PTの我々の現在のモデルは、（例えば、水銀ランプ、メタルハライドランプ、または488 nmの波長のレーザーのような）光源と落射蛍光顕微鏡が装備されている任意の実験室のような任意の高価な機器の購入を必要としないことができこの手順を実行します。また、この技術は複雑であり、ある大動脈の組み合わせ閉塞、左鎖骨及び内胸動脈²⁵および修飾大動脈クロスクランプ法²⁶などの他のSC虚血モデルと比較して、開口部の大きさを調整することにより、梗塞の大きさの制御を提供します極めて侵襲。我々のモデルでは可視化のための椎骨の薄い背面への高速ドリルが椎弓切除、SCIを誘導する多くの研究室による選択の方法に代わるものとして選ばれました。椎弓切除術は、椎骨血管の切断に起因する過度の出血を引き起こす可能性があり、これは撮影のためにフィールドを不明瞭かもしれない椎骨の切断を伴います。いくつかのプロトコルは、椎弓切除術の間に過度の出血をクリアするために綿棒を使用することをお勧めしていても、それは、SCへの追加の損傷を引き起こす可能性が圧縮になることがあります。また脊髄の露出面は、血液​​およびその構成要素、ならびに実験に不要な変動を追加することができますカット骨の鋭いエッジと直接接触することができます。現在PTモデルを使用して、異なる大きさ及び深さの梗塞は、光源、露出面の露出面積との継続時間の強度を簡単な操作により生成することができます。現在の研究は、SCにT11の中央領域に虚血を生成しますが、この方法はまた、吻側ツー尾に沿った異なる位置での梗塞ならびに脊髄、MIGの横方向を生成することができますHT対麻痺の虚血の地域固有の効果を理解するメリットがあります。照明は、脊髄の表面上にあるが、一方、光が組織内の特定の深さまで浸透する可能性があり、損傷はまた灰白質に誘導することができます。ローズベンガル全体循環系に分布するように動物種が同じであり、年齢および体重が類似している場合、我々は一貫性病変がPTによって誘発される皮質虚血のように生成することが期待します。
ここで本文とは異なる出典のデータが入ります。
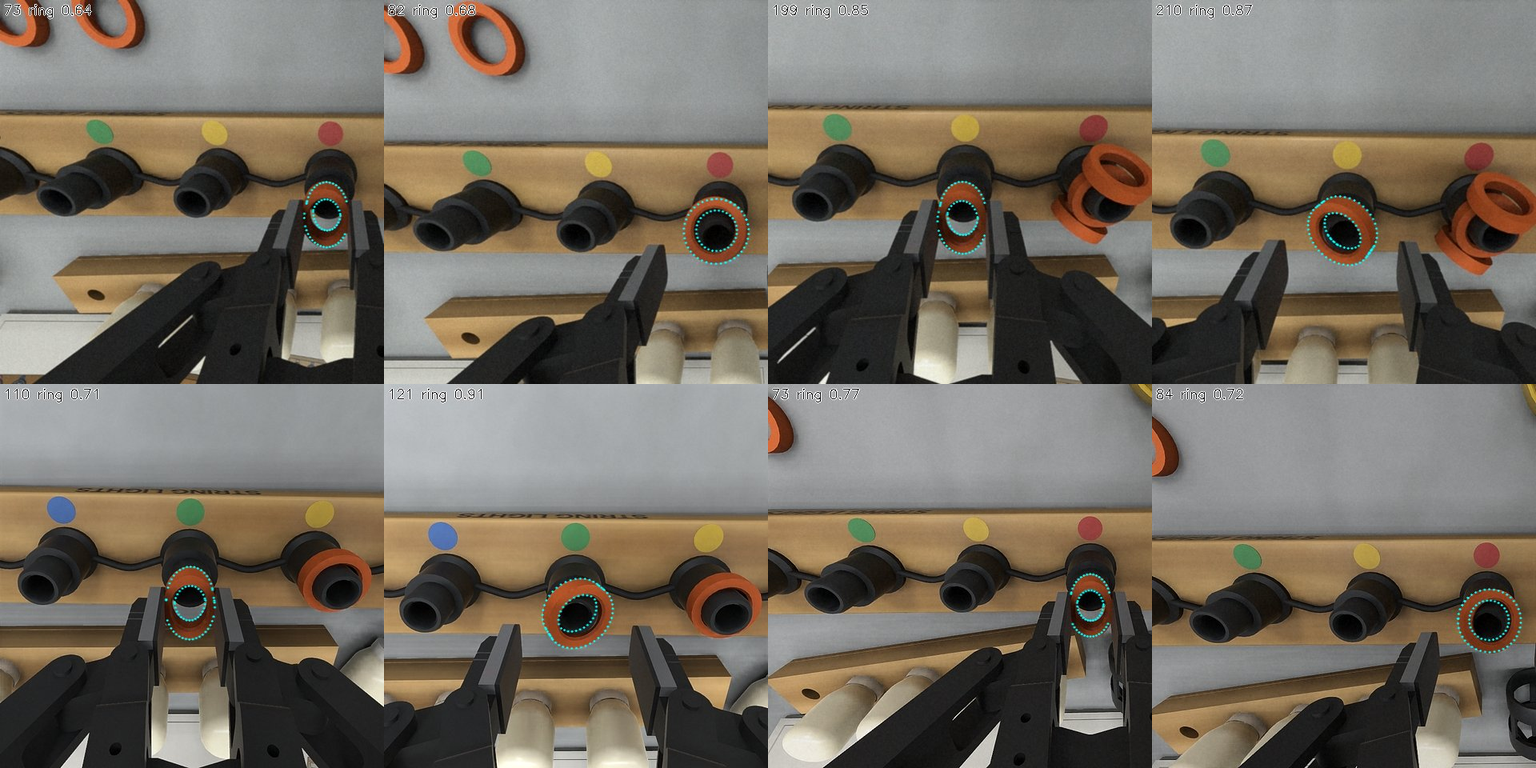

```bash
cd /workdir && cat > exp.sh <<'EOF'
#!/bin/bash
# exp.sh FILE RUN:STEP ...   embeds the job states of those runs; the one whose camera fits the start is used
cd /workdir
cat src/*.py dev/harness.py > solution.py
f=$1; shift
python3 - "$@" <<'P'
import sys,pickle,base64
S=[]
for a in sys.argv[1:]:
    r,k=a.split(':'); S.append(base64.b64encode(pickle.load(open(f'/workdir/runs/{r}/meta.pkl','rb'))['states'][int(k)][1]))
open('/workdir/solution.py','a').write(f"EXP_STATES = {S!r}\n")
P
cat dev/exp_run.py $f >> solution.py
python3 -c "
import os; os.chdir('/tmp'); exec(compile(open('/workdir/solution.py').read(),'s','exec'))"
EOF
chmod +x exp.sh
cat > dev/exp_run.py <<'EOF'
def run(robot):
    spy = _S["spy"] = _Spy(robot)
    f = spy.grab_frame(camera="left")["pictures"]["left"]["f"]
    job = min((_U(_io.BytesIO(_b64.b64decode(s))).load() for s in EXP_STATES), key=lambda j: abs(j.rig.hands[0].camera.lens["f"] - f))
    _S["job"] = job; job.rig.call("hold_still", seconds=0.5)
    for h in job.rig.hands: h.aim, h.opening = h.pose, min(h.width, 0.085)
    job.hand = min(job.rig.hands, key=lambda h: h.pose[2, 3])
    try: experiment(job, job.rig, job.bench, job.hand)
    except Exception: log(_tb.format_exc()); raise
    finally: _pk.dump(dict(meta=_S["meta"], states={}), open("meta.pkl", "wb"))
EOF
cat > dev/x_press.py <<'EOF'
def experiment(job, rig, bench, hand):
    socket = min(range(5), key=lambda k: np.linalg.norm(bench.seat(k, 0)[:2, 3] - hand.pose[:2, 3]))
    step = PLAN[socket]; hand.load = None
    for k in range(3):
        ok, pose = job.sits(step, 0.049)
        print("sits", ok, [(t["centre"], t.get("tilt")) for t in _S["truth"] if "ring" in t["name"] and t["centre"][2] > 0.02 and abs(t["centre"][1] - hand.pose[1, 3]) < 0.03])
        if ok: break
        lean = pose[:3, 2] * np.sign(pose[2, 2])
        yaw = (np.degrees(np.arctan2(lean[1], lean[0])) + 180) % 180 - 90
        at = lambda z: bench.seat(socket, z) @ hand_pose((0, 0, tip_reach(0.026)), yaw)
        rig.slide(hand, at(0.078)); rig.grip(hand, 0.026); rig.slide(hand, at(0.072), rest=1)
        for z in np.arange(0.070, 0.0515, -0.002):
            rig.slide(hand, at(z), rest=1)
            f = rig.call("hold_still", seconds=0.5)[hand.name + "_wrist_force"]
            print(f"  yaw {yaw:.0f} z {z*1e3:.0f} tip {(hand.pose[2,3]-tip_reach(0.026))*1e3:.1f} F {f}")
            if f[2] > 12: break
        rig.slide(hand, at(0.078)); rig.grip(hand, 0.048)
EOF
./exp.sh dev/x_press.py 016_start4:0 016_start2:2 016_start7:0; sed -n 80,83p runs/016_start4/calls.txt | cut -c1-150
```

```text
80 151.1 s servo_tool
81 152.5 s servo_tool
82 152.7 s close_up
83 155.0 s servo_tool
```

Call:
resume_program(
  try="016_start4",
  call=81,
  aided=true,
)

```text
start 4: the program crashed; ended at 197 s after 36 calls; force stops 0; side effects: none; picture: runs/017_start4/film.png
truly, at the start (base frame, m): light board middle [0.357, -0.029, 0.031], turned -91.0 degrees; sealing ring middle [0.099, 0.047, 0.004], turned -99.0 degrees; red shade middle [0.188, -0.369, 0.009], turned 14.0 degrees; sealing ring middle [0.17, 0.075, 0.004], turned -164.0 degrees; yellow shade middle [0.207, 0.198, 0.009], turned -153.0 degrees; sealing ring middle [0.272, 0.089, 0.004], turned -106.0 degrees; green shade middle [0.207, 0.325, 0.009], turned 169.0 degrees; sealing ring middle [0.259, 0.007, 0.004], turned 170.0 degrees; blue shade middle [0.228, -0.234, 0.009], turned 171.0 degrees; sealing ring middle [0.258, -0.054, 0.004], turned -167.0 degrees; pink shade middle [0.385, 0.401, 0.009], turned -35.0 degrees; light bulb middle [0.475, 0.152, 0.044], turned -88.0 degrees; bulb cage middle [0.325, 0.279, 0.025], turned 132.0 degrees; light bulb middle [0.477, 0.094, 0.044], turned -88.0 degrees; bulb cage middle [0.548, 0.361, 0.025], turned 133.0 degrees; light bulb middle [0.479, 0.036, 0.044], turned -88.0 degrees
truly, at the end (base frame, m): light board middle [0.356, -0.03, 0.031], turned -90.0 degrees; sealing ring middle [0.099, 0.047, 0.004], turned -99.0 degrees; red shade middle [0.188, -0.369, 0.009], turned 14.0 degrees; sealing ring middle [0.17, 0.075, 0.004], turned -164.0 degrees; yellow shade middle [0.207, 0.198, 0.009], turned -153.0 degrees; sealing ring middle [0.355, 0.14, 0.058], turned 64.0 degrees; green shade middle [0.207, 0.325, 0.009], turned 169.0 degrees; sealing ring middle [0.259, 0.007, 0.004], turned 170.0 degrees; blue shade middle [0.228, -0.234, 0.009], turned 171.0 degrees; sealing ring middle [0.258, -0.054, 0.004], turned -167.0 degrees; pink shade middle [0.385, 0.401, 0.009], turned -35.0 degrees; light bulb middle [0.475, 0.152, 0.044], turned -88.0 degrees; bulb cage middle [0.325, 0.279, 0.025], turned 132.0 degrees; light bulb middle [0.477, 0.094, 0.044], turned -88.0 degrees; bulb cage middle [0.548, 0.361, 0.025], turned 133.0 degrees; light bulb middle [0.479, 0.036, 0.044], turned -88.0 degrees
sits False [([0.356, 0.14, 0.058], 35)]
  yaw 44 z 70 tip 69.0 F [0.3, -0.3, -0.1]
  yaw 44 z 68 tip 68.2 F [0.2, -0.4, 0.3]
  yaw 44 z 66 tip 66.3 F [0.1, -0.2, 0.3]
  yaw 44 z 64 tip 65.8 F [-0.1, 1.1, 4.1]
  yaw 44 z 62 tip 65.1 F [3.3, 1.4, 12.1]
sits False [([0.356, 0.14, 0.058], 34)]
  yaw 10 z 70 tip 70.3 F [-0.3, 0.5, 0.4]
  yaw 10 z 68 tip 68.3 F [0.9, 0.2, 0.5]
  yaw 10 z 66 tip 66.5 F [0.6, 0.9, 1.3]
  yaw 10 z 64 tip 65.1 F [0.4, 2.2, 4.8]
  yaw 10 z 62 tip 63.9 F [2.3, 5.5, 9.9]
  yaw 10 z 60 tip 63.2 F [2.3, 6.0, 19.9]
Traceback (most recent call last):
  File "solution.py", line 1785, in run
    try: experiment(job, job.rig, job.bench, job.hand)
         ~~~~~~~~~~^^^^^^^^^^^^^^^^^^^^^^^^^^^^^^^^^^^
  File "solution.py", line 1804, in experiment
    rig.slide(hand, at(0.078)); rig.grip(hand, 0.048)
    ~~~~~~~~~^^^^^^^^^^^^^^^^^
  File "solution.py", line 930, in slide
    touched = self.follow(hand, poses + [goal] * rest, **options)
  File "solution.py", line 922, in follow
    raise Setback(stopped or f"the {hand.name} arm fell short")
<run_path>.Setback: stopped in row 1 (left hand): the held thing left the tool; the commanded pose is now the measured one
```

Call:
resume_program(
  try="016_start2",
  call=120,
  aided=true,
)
PT誘発性虚血の他の主要な利点は、動物の非常に低い死亡率です。低死亡率は長期生存の研究は、生存と運動機能回復の虚血性傷害の時間的効果の解明に有用であるかもしれない行うことができることを意味します。また、このモデルでは、通常、傷害^14,19,27-29の慢性期の後期に起こる細胞修復メカニズムの理解を助けることができます。このモデルは、Bもでき、かなりの運動機能障害を生成しますeは機能回復の神経保護剤の有効性を評価するために使用されます。また、このモデルはまた、軸索変性と再生、ニューロンおよびアストロサイトのCa ²⁺シグナル伝達と二光子顕微鏡を用いて、生きたマウスでの過負荷などのSCI後の病理学的変化の研究を可能にします。

他のすべてのSCIモデルと同様に、PTは欠点を欠いではありません。この手法の欠点は、皮質PTで見られるものと同様です。欠点のいくつかは、多くの神経保護薬の標的である、解剖学的に明確な虚血性ペナンブラの欠如、および再灌流の不在を含みます。これはよく再灌流後の虚血を大きく反応性酸素種の産生、炎症細胞の浸潤および増加したサイトカイン産生^30-32などの変化によって特徴付けられることが知られています。 PTでの再灌流の欠如は、SCで再灌流障害に関連した変更は、このモデルを用いて研究することは困難ままにすることを意味します。しかし、PT誘発される虚血を使用する利点は欠点を上回ると、この技術は、マウスでSCIを生成する実行しやすく、再現性の高いモデルと研究者を提供します。

The authors have nothing to disclose.

この作品は、国立衛生研究所[助成金なしでサポートされていました。 R01NS069726]と援助グラントのアメリカ心臓協会グラント【グラントありません。 13GRNT17020004] SDへ。